Significa que, de cada cem pessoas vacinadas que tiverem contato com o vírus, 50,39% não vão manifestar a doença graças à imunidade conferida pela vacina, pelas contas da agência. O cálculo da eficácia geral leva em conta a análise de todos os casos de covid-19 registrados entre os voluntários dos testes clínicos.

"A recomendação, como área técnica, é que, tendo em vista o cenário da pandemia, aumento do número de casos e ausência de alternativas terapêuticas, a gerência recomenda a aprovação do uso emergencial da Coronavac, com acompanhamento das incertezas que ainda temos e reavaliação periódica", disse Mendes.

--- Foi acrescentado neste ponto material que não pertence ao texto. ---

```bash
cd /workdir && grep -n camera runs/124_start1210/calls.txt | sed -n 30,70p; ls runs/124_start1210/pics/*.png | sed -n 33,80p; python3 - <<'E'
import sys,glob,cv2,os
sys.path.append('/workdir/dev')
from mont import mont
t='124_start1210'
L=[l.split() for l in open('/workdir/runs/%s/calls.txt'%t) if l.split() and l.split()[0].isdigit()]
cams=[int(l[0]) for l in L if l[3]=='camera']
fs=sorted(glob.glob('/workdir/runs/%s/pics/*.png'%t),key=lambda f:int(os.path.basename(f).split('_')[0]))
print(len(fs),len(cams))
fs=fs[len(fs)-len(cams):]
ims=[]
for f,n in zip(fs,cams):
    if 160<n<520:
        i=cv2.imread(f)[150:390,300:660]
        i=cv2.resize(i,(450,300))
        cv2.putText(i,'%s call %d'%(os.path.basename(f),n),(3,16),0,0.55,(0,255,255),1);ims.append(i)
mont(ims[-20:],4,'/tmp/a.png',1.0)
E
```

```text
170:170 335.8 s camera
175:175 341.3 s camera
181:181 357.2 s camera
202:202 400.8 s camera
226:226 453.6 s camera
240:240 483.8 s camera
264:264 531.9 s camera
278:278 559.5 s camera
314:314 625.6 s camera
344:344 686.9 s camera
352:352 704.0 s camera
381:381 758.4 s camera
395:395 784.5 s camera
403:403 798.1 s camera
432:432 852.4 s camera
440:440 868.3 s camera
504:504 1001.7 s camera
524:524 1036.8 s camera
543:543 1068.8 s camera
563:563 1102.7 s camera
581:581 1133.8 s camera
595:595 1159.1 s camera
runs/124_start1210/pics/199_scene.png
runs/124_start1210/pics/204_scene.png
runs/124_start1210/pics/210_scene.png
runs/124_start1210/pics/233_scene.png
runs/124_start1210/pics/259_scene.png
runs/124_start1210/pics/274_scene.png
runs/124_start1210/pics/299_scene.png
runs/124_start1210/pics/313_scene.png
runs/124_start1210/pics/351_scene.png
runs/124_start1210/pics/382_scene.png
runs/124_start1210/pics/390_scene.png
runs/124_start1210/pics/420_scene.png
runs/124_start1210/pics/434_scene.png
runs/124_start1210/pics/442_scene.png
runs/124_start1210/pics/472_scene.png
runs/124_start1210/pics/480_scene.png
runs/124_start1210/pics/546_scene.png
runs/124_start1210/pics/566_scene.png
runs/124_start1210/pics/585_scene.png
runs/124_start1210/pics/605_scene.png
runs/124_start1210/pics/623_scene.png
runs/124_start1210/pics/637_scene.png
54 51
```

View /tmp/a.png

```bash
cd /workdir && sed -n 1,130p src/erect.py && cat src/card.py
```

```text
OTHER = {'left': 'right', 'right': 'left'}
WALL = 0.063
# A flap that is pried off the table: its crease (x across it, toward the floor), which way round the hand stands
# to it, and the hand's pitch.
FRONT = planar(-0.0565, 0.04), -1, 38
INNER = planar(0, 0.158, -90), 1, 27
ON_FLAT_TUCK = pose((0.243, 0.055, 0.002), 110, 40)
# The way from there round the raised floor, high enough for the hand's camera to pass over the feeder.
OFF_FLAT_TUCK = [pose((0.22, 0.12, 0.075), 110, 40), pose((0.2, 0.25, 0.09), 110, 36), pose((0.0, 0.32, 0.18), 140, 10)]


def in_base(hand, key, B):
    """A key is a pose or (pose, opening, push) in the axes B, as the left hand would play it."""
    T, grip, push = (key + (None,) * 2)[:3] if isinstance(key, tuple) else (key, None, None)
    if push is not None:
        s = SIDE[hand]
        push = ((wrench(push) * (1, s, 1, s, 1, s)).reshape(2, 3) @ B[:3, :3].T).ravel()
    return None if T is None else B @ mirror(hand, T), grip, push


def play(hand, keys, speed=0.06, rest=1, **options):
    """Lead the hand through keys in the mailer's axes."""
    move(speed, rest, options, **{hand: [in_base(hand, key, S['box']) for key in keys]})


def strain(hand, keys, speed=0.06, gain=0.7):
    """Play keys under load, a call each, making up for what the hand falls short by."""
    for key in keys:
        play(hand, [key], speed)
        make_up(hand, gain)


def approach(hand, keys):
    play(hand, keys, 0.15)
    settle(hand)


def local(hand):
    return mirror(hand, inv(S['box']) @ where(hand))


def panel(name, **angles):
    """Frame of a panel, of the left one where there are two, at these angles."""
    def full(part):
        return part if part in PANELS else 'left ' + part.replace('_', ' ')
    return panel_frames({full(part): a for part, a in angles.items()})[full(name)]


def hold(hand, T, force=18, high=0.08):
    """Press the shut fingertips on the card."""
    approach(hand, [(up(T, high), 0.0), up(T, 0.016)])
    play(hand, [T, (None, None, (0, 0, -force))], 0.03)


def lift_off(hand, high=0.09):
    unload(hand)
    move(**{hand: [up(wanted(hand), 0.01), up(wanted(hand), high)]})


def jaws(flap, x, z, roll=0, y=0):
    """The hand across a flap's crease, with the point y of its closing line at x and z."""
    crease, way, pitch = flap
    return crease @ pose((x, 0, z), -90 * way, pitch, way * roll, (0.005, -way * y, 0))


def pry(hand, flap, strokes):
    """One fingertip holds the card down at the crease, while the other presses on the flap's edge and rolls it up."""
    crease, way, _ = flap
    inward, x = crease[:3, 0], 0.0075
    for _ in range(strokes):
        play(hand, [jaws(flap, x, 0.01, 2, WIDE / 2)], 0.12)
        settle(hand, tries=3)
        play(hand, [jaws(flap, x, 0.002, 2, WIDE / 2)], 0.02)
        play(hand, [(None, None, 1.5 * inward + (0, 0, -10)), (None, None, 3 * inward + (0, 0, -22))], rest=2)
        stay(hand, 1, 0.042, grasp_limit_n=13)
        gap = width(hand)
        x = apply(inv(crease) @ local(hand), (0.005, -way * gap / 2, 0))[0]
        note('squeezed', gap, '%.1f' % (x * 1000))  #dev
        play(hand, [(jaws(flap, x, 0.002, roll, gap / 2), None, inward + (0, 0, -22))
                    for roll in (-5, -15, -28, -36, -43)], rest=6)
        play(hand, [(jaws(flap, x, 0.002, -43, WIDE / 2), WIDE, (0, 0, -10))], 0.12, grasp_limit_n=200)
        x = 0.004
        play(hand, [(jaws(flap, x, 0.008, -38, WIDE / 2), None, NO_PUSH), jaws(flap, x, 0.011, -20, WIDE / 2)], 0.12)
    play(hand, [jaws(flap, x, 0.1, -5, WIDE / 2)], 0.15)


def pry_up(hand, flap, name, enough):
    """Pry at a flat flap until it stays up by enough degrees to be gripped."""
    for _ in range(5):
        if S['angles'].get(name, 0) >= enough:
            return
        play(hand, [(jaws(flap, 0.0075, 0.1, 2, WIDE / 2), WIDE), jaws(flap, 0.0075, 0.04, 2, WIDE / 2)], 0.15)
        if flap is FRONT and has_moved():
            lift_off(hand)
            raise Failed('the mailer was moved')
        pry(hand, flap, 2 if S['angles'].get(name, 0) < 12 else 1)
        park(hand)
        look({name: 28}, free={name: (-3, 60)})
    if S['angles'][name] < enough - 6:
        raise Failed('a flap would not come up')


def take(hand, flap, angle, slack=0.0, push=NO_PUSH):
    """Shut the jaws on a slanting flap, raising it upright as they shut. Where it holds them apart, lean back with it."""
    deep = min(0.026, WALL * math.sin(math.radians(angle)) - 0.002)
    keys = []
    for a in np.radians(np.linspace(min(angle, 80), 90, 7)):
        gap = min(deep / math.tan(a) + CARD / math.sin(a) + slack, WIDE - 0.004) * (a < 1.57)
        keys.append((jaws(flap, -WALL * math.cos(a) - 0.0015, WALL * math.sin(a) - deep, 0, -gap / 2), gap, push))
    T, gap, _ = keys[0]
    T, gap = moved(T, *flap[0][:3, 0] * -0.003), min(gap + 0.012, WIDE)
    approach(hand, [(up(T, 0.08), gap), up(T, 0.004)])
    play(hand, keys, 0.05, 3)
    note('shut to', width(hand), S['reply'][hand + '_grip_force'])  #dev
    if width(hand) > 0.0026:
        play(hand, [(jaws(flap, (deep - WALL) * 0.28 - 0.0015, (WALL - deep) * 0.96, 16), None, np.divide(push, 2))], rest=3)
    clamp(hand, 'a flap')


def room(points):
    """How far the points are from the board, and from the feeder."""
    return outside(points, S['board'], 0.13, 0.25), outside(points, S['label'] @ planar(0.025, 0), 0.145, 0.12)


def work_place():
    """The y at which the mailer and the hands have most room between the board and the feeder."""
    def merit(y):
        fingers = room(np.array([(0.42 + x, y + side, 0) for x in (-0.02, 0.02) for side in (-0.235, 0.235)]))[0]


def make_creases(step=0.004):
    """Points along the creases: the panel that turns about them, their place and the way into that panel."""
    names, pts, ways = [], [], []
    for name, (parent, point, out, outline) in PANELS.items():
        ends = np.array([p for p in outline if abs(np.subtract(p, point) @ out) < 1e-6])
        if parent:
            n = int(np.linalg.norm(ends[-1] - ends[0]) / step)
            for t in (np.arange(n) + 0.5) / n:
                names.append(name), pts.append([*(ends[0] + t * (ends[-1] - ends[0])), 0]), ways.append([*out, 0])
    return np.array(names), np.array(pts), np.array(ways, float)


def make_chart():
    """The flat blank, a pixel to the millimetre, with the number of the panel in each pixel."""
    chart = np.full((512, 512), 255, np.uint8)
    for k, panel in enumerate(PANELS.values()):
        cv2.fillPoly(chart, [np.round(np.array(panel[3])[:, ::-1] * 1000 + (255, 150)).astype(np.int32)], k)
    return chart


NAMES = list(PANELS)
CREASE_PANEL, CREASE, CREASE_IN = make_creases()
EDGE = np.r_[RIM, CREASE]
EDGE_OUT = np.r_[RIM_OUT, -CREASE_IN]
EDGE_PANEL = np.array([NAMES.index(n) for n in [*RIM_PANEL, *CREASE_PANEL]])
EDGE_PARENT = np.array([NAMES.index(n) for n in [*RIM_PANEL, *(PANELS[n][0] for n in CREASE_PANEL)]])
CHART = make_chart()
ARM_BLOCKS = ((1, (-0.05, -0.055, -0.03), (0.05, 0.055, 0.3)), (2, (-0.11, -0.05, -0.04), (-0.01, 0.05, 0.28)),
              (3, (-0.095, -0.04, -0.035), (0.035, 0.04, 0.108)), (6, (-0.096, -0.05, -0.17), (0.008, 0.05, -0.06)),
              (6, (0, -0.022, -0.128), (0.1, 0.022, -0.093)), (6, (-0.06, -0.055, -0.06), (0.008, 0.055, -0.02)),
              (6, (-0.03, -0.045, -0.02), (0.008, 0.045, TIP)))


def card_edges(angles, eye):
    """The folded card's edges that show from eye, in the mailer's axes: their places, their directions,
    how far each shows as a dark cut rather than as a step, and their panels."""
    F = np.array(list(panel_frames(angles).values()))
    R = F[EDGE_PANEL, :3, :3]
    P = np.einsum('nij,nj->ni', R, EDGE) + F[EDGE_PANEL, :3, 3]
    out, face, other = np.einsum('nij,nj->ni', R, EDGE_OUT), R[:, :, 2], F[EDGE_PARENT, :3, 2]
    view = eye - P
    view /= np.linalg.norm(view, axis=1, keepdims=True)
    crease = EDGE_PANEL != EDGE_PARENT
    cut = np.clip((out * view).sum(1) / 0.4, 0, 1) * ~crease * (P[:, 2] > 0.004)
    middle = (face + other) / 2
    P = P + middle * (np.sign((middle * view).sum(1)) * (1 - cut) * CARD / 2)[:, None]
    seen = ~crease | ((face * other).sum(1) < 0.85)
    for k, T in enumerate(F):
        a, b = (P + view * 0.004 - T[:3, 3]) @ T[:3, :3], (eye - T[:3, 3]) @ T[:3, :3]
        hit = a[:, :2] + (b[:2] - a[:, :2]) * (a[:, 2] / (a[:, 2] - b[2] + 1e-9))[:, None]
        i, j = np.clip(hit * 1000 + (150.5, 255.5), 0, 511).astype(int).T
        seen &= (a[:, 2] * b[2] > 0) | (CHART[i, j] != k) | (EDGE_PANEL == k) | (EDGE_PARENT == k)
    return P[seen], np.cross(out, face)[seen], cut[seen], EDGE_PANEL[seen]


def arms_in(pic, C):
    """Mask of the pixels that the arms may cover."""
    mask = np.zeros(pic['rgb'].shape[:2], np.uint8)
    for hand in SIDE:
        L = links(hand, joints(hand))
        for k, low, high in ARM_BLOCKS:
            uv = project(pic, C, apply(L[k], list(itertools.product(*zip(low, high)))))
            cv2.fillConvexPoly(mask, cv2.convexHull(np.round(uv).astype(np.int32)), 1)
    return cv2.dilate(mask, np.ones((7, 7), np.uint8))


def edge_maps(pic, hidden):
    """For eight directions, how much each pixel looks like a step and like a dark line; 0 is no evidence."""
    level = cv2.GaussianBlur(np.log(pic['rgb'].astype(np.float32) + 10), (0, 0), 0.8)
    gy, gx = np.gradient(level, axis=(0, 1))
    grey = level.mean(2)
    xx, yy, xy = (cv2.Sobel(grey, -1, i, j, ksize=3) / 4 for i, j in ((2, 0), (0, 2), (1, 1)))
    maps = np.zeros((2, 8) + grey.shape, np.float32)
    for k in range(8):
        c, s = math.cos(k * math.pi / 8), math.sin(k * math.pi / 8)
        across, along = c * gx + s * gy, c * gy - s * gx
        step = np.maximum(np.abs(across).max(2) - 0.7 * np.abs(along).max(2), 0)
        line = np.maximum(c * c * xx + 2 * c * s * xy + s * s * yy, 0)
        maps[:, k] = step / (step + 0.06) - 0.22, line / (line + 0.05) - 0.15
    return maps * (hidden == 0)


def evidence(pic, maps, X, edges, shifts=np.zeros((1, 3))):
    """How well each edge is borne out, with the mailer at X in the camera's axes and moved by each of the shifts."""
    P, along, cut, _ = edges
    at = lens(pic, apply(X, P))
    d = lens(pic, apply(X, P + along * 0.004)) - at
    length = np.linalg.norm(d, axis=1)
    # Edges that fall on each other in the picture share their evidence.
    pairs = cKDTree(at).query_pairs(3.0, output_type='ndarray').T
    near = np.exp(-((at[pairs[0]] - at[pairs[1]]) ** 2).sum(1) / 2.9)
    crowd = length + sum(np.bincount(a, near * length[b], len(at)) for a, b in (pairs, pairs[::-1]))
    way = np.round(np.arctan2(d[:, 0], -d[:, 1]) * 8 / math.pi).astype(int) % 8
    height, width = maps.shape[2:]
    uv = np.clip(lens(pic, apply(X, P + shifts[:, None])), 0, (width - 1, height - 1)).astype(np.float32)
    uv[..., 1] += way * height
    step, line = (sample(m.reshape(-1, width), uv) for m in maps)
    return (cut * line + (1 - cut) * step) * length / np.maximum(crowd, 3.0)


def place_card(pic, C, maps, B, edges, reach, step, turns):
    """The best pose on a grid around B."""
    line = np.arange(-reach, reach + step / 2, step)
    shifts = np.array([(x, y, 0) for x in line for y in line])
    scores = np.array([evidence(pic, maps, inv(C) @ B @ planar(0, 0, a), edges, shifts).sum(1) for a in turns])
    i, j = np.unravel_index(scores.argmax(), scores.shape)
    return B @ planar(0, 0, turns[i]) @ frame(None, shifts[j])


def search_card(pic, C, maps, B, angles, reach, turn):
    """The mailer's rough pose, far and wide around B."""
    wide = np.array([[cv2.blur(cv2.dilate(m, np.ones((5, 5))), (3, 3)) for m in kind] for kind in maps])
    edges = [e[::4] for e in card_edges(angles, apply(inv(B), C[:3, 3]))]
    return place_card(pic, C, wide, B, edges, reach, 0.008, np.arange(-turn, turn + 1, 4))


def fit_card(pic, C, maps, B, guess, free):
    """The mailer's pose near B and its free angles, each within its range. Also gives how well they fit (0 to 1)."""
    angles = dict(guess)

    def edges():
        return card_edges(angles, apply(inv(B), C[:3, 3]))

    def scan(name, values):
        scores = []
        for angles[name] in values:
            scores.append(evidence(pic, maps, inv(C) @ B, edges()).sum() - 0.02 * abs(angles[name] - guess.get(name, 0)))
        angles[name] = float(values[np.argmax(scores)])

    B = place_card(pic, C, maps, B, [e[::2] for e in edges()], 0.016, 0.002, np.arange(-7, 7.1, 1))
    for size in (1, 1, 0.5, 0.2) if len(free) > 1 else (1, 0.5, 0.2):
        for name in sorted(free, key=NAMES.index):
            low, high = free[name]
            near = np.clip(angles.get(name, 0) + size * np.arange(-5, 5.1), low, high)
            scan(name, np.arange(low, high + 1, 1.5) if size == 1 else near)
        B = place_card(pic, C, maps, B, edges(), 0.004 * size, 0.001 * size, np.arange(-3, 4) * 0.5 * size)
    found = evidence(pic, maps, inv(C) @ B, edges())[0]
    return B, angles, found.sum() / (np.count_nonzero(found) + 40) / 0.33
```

Além disso, os dados não permitem conclusões sobre "desfechos secundários" da vacina, como a proteção de casos leves (que exigem ida ao médico) e graves e moderados (que podem levar à internação).

A eficácia geral da vacina é de 50,39%, segundo a Anvisa. O Butantã ainda aponta redução de 78% de casos leves, mas a agência afirma que não há dados para essa alegação.

Durante as conclusões, Gustavo Mendes reforçou que a área técnica recomenda o uso emergencial do imunizante, mas com a condição de monitoramento e reavaliação periódica.

A Anvisa informou, ainda, que uma maior eficácia da vacina Coronavac foi apresentada quando foi associada a maiores intervalos entre as doses, isto é, com 8 a 12 semanas de intervalos.